OXFORD, Miss. – A University of Mississippi professor of anthropology has received the prestigious Mooney Award from the Southern Anthropological Society.
The society honored Robbie Ethridge for her book “From Chicaza to Chickasaw: The European Invasion and the Transformation of the Mississippian World, 1540-1715” (University of North Carolina Press, 2010). Using a new interpretive framework that Ethridge calls the “Mississippian shatter zone” to explicate these tumultuous times, “From Chicaza to Chickasaw” examines the European invasion and the collapse of the precontact Mississippian world and the restructuring of discrete chiefdoms into coalescent native societies in a colonial world.“I was absolutely thrilled to hear that I won,” Ethridge said. “Over the years, Mooney Award-winning books have profoundly shaped my intellectual life and scholarship, so to be included among this list of books was quite an honor.”
The purpose of the James Mooney Award is to recognize and thereby encourage distinguished anthropological scholarship on the South and Southerners. Presented annually, the award includes a $500 cash prize and certificate of recognition.
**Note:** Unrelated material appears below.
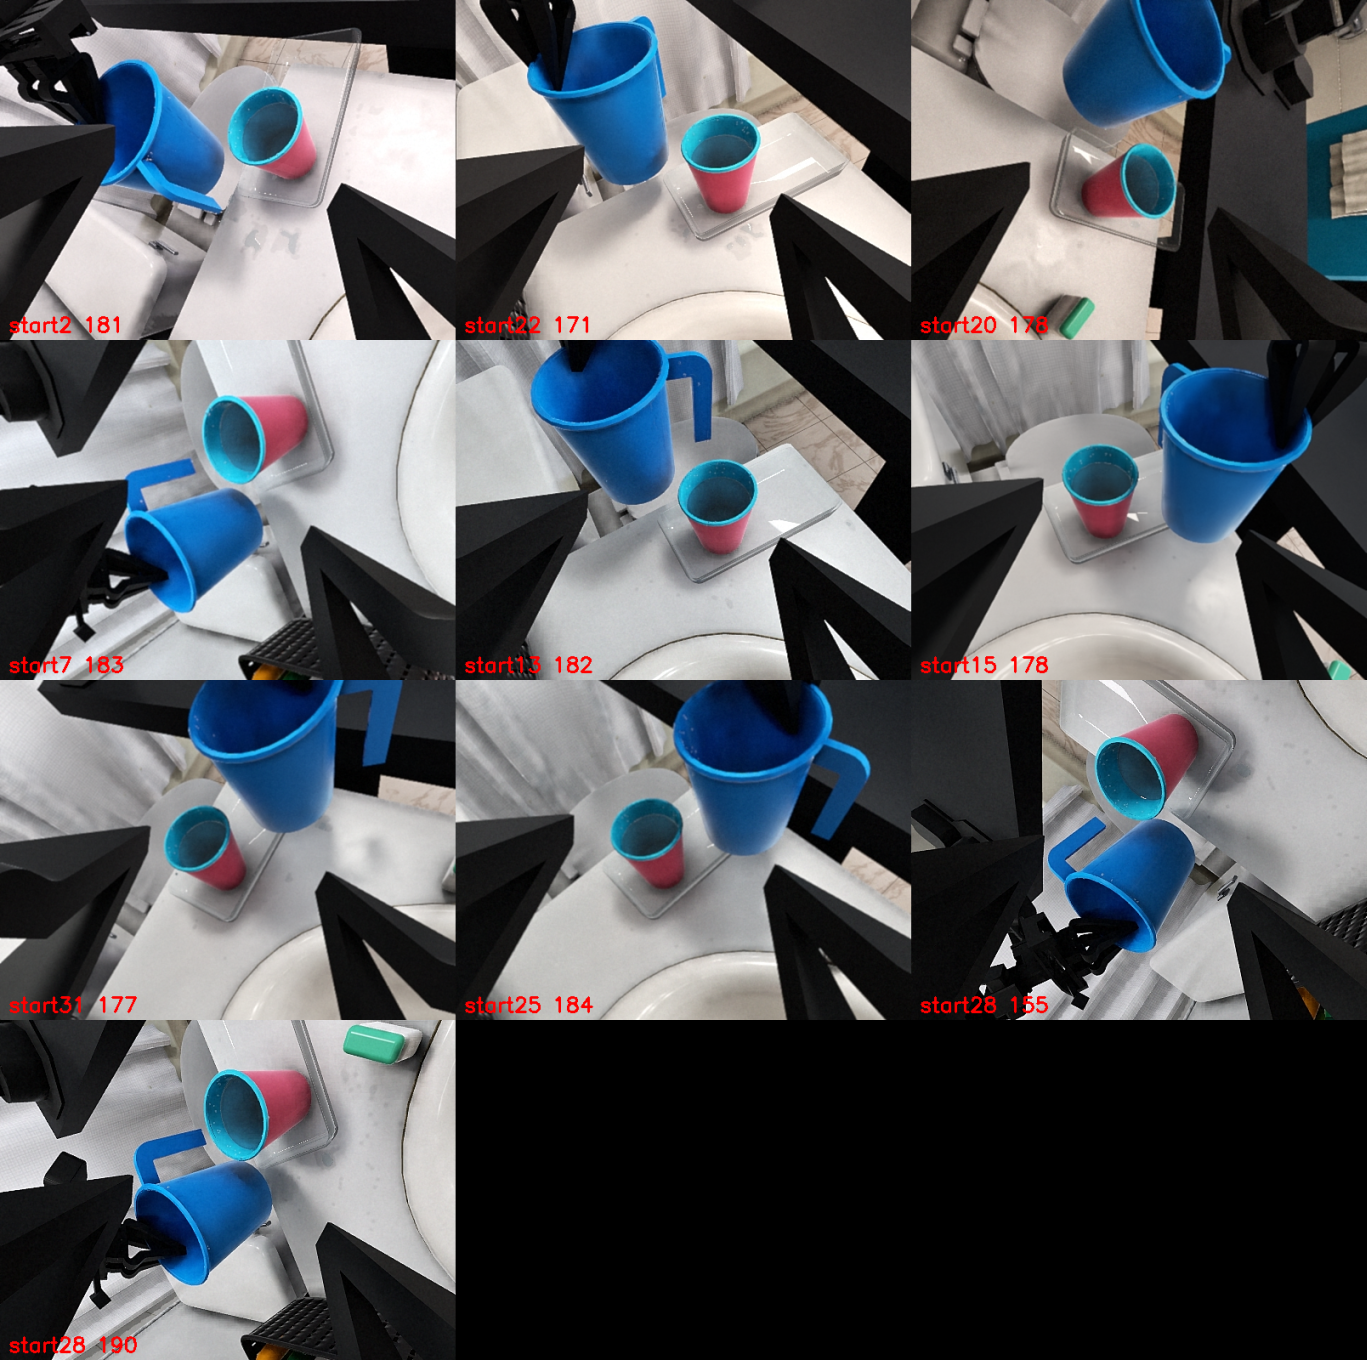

“Dr. Ethridge’s scholarship on Southeastern Indian groups is nationally and internationally recognized,” said Kirsten Dellinger, chair of the Department of Sociology and Anthropology. “The Mooney award for her most recent book further confirms her continuing contributions to this field. We are so fortunate to have her as a member of the faculty at the University of Mississippi and we congratulate her on this well-deserved and distinguished honor.”
Ethridge’s areas of expertise are historical anthropology and environmental anthropology, with an area focus on the Indians of the Southern United States.
“I have been interested in American Indians for most of my life, but I did not discover anthropology until my freshman undergraduate year,” Ethridge said. “From that moment, I have been devoted to the study of American Indians and other indigenous people, and especially to the study of their colonial experiences.”
Ethridge was pleased that her work has been recognized.
“We often feel that we labor in obscurity or that only a select few professionals read our work, and it is good to know that what we do circulates to a wider audience,” she said.
Ethridge received her bachelor’s, master’s and doctoral degrees in anthropology from the University of Georgia and has taught at UM since 1997. She has co-edited three collections of essays and two monographs and is co-editor-in-chief of Native South, a journal launched in 2008 by the University of Nebraska Press.